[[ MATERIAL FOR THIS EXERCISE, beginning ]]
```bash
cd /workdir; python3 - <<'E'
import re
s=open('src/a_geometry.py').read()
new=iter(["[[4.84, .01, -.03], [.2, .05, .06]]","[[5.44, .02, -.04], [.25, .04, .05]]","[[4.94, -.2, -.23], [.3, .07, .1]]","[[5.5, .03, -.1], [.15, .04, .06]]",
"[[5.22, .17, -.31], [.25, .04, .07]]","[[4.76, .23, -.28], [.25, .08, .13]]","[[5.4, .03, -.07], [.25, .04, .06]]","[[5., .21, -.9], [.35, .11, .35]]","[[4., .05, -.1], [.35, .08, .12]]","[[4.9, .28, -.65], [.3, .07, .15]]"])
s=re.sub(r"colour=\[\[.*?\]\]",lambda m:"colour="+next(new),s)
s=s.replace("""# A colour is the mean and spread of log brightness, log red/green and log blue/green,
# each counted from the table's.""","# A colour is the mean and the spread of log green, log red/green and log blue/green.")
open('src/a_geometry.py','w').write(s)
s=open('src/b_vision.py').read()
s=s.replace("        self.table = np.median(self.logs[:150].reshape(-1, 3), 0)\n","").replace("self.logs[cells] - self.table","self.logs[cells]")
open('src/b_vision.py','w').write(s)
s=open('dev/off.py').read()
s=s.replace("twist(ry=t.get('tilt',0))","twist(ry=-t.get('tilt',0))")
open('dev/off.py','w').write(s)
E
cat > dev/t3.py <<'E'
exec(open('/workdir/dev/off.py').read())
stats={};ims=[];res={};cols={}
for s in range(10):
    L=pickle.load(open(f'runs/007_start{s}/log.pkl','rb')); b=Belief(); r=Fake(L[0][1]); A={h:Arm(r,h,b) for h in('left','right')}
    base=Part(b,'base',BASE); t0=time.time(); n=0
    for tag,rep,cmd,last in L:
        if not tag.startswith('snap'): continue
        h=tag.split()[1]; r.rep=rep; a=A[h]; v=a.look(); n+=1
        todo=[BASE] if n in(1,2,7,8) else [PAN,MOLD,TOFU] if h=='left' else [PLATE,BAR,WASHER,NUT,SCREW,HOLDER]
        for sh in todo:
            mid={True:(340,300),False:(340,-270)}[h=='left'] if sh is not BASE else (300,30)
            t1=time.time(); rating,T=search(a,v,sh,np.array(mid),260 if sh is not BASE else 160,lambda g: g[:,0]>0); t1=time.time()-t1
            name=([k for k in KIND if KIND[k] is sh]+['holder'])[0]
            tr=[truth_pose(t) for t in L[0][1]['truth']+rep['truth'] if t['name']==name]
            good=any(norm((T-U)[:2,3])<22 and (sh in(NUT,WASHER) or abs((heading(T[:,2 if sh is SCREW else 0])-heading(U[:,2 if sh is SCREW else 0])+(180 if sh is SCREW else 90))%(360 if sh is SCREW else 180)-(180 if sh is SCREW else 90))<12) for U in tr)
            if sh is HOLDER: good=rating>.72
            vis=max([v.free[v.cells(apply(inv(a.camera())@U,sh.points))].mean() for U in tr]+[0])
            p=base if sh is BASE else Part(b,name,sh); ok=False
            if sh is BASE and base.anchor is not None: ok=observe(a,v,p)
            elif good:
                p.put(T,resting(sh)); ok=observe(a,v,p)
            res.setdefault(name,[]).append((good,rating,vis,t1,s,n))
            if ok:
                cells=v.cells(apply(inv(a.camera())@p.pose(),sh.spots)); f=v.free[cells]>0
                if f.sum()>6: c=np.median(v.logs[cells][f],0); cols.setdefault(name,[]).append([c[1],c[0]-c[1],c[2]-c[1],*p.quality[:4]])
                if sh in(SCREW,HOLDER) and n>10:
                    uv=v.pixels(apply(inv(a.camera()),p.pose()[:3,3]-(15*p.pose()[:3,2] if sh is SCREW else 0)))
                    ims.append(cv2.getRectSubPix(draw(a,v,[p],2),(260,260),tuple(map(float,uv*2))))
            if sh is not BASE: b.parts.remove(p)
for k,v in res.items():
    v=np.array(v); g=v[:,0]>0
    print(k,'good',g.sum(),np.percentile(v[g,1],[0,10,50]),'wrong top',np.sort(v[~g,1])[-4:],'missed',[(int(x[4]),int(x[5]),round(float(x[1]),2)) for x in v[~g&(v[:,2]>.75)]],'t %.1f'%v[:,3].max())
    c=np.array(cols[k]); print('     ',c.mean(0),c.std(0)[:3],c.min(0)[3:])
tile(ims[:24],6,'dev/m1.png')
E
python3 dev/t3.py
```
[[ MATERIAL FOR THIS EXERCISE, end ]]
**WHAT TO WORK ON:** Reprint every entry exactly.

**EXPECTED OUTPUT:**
```bash
cd /workdir; python3 - <<'E'
import re
s=open('src/a_geometry.py').read()
new=iter(["[[4.84, .01, -.03], [.2, .05, .06]]","[[5.44, .02, -.04], [.25, .04, .05]]","[[4.94, -.2, -.23], [.3, .07, .1]]","[[5.5, .03, -.1], [.15, .04, .06]]",
"[[5.22, .17, -.31], [.25, .04, .07]]","[[4.76, .23, -.28], [.25, .08, .13]]","[[5.4, .03, -.07], [.25, .04, .06]]","[[5., .21, -.9], [.35, .11, .35]]","[[4., .05, -.1], [.35, .08, .12]]","[[4.9, .28, -.65], [.3, .07, .15]]"])
s=re.sub(r"colour=\[\[.*?\]\]",lambda m:"colour="+next(new),s)
s=s.replace("""# A colour is the mean and spread of log brightness, log red/green and log blue/green,
# each counted from the table's.""","# A colour is the mean and the spread of log green, log red/green and log blue/green.")
open('src/a_geometry.py','w').write(s)
s=open('src/b_vision.py').read()
s=s.replace("        self.table = np.median(self.logs[:150].reshape(-1, 3), 0)\n","").replace("self.logs[cells] - self.table","self.logs[cells]")
open('src/b_vision.py','w').write(s)
s=open('dev/off.py').read()
s=s.replace("twist(ry=t.get('tilt',0))","twist(ry=-t.get('tilt',0))")
open('dev/off.py','w').write(s)
E
cat > dev/t3.py <<'E'
exec(open('/workdir/dev/off.py').read())
stats={};ims=[];res={};cols={}
for s in range(10):
    L=pickle.load(open(f'runs/007_start{s}/log.pkl','rb')); b=Belief(); r=Fake(L[0][1]); A={h:Arm(r,h,b) for h in('left','right')}
    base=Part(b,'base',BASE); t0=time.time(); n=0
    for tag,rep,cmd,last in L:
        if not tag.startswith('snap'): continue
        h=tag.split()[1]; r.rep=rep; a=A[h]; v=a.look(); n+=1
        todo=[BASE] if n in(1,2,7,8) else [PAN,MOLD,TOFU] if h=='left' else [PLATE,BAR,WASHER,NUT,SCREW,HOLDER]
        for sh in todo:
            mid={True:(340,300),False:(340,-270)}[h=='left'] if sh is not BASE else (300,30)
            t1=time.time(); rating,T=search(a,v,sh,np.array(mid),260 if sh is not BASE else 160,lambda g: g[:,0]>0); t1=time.time()-t1
            name=([k for k in KIND if KIND[k] is sh]+['holder'])[0]
            tr=[truth_pose(t) for t in L[0][1]['truth']+rep['truth'] if t['name']==name]
            good=any(norm((T-U)[:2,3])<22 and (sh in(NUT,WASHER) or abs((heading(T[:,2 if sh is SCREW else 0])-heading(U[:,2 if sh is SCREW else 0])+(180 if sh is SCREW else 90))%(360 if sh is SCREW else 180)-(180 if sh is SCREW else 90))<12) for U in tr)
            if sh is HOLDER: good=rating>.72
            vis=max([v.free[v.cells(apply(inv(a.camera())@U,sh.points))].mean() for U in tr]+[0])
            p=base if sh is BASE else Part(b,name,sh); ok=False
            if sh is BASE and base.anchor is not None: ok=observe(a,v,p)
            elif good:
                p.put(T,resting(sh)); ok=observe(a,v,p)
            res.setdefault(name,[]).append((good,rating,vis,t1,s,n))
            if ok:
                cells=v.cells(apply(inv(a.camera())@p.pose(),sh.spots)); f=v.free[cells]>0
                if f.sum()>6: c=np.median(v.logs[cells][f],0); cols.setdefault(name,[]).append([c[1],c[0]-c[1],c[2]-c[1],*p.quality[:4]])
                if sh in(SCREW,HOLDER) and n>10:
                    uv=v.pixels(apply(inv(a.camera()),p.pose()[:3,3]-(15*p.pose()[:3,2] if sh is SCREW else 0)))
                    ims.append(cv2.getRectSubPix(draw(a,v,[p],2),(260,260),tuple(map(float,uv*2))))
            if sh is not BASE: b.parts.remove(p)
for k,v in res.items():
    v=np.array(v); g=v[:,0]>0
    print(k,'good',g.sum(),np.percentile(v[g,1],[0,10,50]),'wrong top',np.sort(v[~g,1])[-4:],'missed',[(int(x[4]),int(x[5]),round(float(x[1]),2)) for x in v[~g&(v[:,2]>.75)]],'t %.1f'%v[:,3].max())
    c=np.array(cols[k]); print('     ',c.mean(0),c.std(0)[:3],c.min(0)[3:])
tile(ims[:24],6,'dev/m1.png')
E
python3 dev/t3.py
```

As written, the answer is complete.